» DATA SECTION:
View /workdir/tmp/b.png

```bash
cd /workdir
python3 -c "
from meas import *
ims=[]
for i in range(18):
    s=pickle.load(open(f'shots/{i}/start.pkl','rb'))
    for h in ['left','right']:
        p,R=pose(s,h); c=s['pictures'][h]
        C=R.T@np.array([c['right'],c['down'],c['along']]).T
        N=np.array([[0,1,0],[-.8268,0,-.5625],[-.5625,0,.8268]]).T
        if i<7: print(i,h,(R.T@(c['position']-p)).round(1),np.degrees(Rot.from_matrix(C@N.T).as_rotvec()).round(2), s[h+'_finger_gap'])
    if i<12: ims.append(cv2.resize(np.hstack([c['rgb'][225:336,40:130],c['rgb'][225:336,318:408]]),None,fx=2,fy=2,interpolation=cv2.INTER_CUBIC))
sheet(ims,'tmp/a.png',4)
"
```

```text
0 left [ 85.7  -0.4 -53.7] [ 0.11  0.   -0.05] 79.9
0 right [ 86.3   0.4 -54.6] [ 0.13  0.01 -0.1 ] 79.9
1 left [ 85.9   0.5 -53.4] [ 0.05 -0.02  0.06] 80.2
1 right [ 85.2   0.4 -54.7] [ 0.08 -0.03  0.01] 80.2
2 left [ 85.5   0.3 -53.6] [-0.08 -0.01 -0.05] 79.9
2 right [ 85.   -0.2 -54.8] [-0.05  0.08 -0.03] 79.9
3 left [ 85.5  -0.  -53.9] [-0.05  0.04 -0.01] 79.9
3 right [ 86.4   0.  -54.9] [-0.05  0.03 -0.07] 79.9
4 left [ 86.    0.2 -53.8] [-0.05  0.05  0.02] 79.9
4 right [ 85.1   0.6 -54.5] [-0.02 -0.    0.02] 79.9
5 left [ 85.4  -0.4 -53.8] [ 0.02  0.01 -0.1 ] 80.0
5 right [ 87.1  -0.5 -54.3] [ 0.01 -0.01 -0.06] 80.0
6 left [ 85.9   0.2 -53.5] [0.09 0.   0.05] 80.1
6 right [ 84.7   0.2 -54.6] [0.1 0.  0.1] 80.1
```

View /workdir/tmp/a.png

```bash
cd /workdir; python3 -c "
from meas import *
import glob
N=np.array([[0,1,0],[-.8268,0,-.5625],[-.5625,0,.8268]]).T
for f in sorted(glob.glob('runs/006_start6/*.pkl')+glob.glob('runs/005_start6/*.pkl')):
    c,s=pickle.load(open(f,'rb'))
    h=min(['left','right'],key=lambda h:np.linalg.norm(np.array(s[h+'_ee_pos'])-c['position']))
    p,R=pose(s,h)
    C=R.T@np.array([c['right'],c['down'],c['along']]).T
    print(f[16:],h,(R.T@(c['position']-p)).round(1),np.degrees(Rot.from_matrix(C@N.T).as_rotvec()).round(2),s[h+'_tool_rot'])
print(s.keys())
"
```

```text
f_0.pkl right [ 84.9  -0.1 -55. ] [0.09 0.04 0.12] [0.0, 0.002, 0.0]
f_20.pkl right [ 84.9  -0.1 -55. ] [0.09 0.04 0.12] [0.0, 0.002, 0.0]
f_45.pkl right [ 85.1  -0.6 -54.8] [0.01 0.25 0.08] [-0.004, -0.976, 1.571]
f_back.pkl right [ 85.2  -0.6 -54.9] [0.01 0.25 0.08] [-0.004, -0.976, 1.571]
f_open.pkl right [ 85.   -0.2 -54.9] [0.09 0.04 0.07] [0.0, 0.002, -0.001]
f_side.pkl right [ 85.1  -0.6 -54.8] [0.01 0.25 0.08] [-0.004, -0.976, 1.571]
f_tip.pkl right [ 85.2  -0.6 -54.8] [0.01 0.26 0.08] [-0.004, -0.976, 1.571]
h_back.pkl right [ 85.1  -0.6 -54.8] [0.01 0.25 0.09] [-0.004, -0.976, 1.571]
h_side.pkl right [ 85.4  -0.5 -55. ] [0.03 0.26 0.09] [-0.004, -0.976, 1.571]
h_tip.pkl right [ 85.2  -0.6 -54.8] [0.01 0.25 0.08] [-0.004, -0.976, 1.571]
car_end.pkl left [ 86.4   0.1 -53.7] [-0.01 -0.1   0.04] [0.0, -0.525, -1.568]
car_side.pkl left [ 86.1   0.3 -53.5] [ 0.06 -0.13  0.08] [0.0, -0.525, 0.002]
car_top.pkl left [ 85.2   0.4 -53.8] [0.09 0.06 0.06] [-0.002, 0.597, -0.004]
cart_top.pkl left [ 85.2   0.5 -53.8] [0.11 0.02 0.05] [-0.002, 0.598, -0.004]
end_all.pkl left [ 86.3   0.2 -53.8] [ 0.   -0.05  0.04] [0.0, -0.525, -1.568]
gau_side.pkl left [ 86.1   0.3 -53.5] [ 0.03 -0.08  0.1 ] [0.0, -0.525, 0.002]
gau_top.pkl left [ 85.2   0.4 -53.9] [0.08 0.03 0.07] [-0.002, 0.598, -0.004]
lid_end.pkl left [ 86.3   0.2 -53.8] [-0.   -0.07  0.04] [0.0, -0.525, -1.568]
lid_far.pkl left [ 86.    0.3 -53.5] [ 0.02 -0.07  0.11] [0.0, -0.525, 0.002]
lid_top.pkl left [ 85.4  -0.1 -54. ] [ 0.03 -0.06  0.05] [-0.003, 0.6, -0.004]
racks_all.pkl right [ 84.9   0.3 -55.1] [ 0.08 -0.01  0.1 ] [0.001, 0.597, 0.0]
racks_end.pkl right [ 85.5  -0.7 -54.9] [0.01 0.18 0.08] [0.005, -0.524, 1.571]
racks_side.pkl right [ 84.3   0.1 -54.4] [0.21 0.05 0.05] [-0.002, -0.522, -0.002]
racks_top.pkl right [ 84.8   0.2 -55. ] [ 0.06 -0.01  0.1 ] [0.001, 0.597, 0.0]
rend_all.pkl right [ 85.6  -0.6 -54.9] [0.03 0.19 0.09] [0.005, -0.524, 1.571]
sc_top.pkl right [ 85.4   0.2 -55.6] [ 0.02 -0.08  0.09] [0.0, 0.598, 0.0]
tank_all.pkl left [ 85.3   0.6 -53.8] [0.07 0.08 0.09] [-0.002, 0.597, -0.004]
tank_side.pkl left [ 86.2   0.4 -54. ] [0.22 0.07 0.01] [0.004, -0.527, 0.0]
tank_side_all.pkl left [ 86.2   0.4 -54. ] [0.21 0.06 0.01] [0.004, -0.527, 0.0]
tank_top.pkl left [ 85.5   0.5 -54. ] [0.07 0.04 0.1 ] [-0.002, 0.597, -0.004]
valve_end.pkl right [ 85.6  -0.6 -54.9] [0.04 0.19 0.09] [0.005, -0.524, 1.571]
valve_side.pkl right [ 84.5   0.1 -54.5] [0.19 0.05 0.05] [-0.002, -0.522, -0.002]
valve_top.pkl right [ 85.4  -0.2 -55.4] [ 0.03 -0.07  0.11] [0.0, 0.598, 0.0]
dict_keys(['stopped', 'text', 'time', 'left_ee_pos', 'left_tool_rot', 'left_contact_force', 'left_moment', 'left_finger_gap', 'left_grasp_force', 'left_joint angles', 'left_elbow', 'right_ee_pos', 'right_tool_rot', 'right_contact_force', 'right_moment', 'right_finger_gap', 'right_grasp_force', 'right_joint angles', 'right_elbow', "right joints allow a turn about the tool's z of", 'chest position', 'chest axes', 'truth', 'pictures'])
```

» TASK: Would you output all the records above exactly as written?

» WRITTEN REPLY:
View /workdir/tmp/b.png

```bash
cd /workdir
python3 -c "
from meas import *
ims=[]
for i in range(18):
    s=pickle.load(open(f'shots/{i}/start.pkl','rb'))
    for h in ['left','right']:
        p,R=pose(s,h); c=s['pictures'][h]
        C=R.T@np.array([c['right'],c['down'],c['along']]).T
        N=np.array([[0,1,0],[-.8268,0,-.5625],[-.5625,0,.8268]]).T
        if i<7: print(i,h,(R.T@(c['position']-p)).round(1),np.degrees(Rot.from_matrix(C@N.T).as_rotvec()).round(2), s[h+'_finger_gap'])
    if i<12: ims.append(cv2.resize(np.hstack([c['rgb'][225:336,40:130],c['rgb'][225:336,318:408]]),None,fx=2,fy=2,interpolation=cv2.INTER_CUBIC))
sheet(ims,'tmp/a.png',4)
"
```

```text
0 left [ 85.7  -0.4 -53.7] [ 0.11  0.   -0.05] 79.9
0 right [ 86.3   0.4 -54.6] [ 0.13  0.01 -0.1 ] 79.9
1 left [ 85.9   0.5 -53.4] [ 0.05 -0.02  0.06] 80.2
1 right [ 85.2   0.4 -54.7] [ 0.08 -0.03  0.01] 80.2
2 left [ 85.5   0.3 -53.6] [-0.08 -0.01 -0.05] 79.9
2 right [ 85.   -0.2 -54.8] [-0.05  0.08 -0.03] 79.9
3 left [ 85.5  -0.  -53.9] [-0.05  0.04 -0.01] 79.9
3 right [ 86.4   0.  -54.9] [-0.05  0.03 -0.07] 79.9
4 left [ 86.    0.2 -53.8] [-0.05  0.05  0.02] 79.9
4 right [ 85.1   0.6 -54.5] [-0.02 -0.    0.02] 79.9
5 left [ 85.4  -0.4 -53.8] [ 0.02  0.01 -0.1 ] 80.0
5 right [ 87.1  -0.5 -54.3] [ 0.01 -0.01 -0.06] 80.0
6 left [ 85.9   0.2 -53.5] [0.09 0.   0.05] 80.1
6 right [ 84.7   0.2 -54.6] [0.1 0.  0.1] 80.1
```

View /workdir/tmp/a.png

```bash
cd /workdir; python3 -c "
from meas import *
import glob
N=np.array([[0,1,0],[-.8268,0,-.5625],[-.5625,0,.8268]]).T
for f in sorted(glob.glob('runs/006_start6/*.pkl')+glob.glob('runs/005_start6/*.pkl')):
    c,s=pickle.load(open(f,'rb'))
    h=min(['left','right'],key=lambda h:np.linalg.norm(np.array(s[h+'_ee_pos'])-c['position']))
    p,R=pose(s,h)
    C=R.T@np.array([c['right'],c['down'],c['along']]).T
    print(f[16:],h,(R.T@(c['position']-p)).round(1),np.degrees(Rot.from_matrix(C@N.T).as_rotvec()).round(2),s[h+'_tool_rot'])
print(s.keys())
"
```

```text
f_0.pkl right [ 84.9  -0.1 -55. ] [0.09 0.04 0.12] [0.0, 0.002, 0.0]
f_20.pkl right [ 84.9  -0.1 -55. ] [0.09 0.04 0.12] [0.0, 0.002, 0.0]
f_45.pkl right [ 85.1  -0.6 -54.8] [0.01 0.25 0.08] [-0.004, -0.976, 1.571]
f_back.pkl right [ 85.2  -0.6 -54.9] [0.01 0.25 0.08] [-0.004, -0.976, 1.571]
f_open.pkl right [ 85.   -0.2 -54.9] [0.09 0.04 0.07] [0.0, 0.002, -0.001]
f_side.pkl right [ 85.1  -0.6 -54.8] [0.01 0.25 0.08] [-0.004, -0.976, 1.571]
f_tip.pkl right [ 85.2  -0.6 -54.8] [0.01 0.26 0.08] [-0.004, -0.976, 1.571]
h_back.pkl right [ 85.1  -0.6 -54.8] [0.01 0.25 0.09] [-0.004, -0.976, 1.571]
h_side.pkl right [ 85.4  -0.5 -55. ] [0.03 0.26 0.09] [-0.004, -0.976, 1.571]
h_tip.pkl right [ 85.2  -0.6 -54.8] [0.01 0.25 0.08] [-0.004, -0.976, 1.571]
car_end.pkl left [ 86.4   0.1 -53.7] [-0.01 -0.1   0.04] [0.0, -0.525, -1.568]
car_side.pkl left [ 86.1   0.3 -53.5] [ 0.06 -0.13  0.08] [0.0, -0.525, 0.002]
car_top.pkl left [ 85.2   0.4 -53.8] [0.09 0.06 0.06] [-0.002, 0.597, -0.004]
cart_top.pkl left [ 85.2   0.5 -53.8] [0.11 0.02 0.05] [-0.002, 0.598, -0.004]
end_all.pkl left [ 86.3   0.2 -53.8] [ 0.   -0.05  0.04] [0.0, -0.525, -1.568]
gau_side.pkl left [ 86.1   0.3 -53.5] [ 0.03 -0.08  0.1 ] [0.0, -0.525, 0.002]
gau_top.pkl left [ 85.2   0.4 -53.9] [0.08 0.03 0.07] [-0.002, 0.598, -0.004]
lid_end.pkl left [ 86.3   0.2 -53.8] [-0.   -0.07  0.04] [0.0, -0.525, -1.568]
lid_far.pkl left [ 86.    0.3 -53.5] [ 0.02 -0.07  0.11] [0.0, -0.525, 0.002]
lid_top.pkl left [ 85.4  -0.1 -54. ] [ 0.03 -0.06  0.05] [-0.003, 0.6, -0.004]
racks_all.pkl right [ 84.9   0.3 -55.1] [ 0.08 -0.01  0.1 ] [0.001, 0.597, 0.0]
racks_end.pkl right [ 85.5  -0.7 -54.9] [0.01 0.18 0.08] [0.005, -0.524, 1.571]
racks_side.pkl right [ 84.3   0.1 -54.4] [0.21 0.05 0.05] [-0.002, -0.522, -0.002]
racks_top.pkl right [ 84.8   0.2 -55. ] [ 0.06 -0.01  0.1 ] [0.001, 0.597, 0.0]
rend_all.pkl right [ 85.6  -0.6 -54.9] [0.03 0.19 0.09] [0.005, -0.524, 1.571]
sc_top.pkl right [ 85.4   0.2 -55.6] [ 0.02 -0.08  0.09] [0.0, 0.598, 0.0]
tank_all.pkl left [ 85.3   0.6 -53.8] [0.07 0.08 0.09] [-0.002, 0.597, -0.004]
tank_side.pkl left [ 86.2   0.4 -54. ] [0.22 0.07 0.01] [0.004, -0.527, 0.0]
tank_side_all.pkl left [ 86.2   0.4 -54. ] [0.21 0.06 0.01] [0.004, -0.527, 0.0]
tank_top.pkl left [ 85.5   0.5 -54. ] [0.07 0.04 0.1 ] [-0.002, 0.597, -0.004]
valve_end.pkl right [ 85.6  -0.6 -54.9] [0.04 0.19 0.09] [0.005, -0.524, 1.571]
valve_side.pkl right [ 84.5   0.1 -54.5] [0.19 0.05 0.05] [-0.002, -0.522, -0.002]
valve_top.pkl right [ 85.4  -0.2 -55.4] [ 0.03 -0.07  0.11] [0.0, 0.598, 0.0]
dict_keys(['stopped', 'text', 'time', 'left_ee_pos', 'left_tool_rot', 'left_contact_force', 'left_moment', 'left_finger_gap', 'left_grasp_force', 'left_joint angles', 'left_elbow', 'right_ee_pos', 'right_tool_rot', 'right_contact_force', 'right_moment', 'right_finger_gap', 'right_grasp_force', 'right_joint angles', 'right_elbow', "right joints allow a turn about the tool's z of", 'chest position', 'chest axes', 'truth', 'pictures'])
```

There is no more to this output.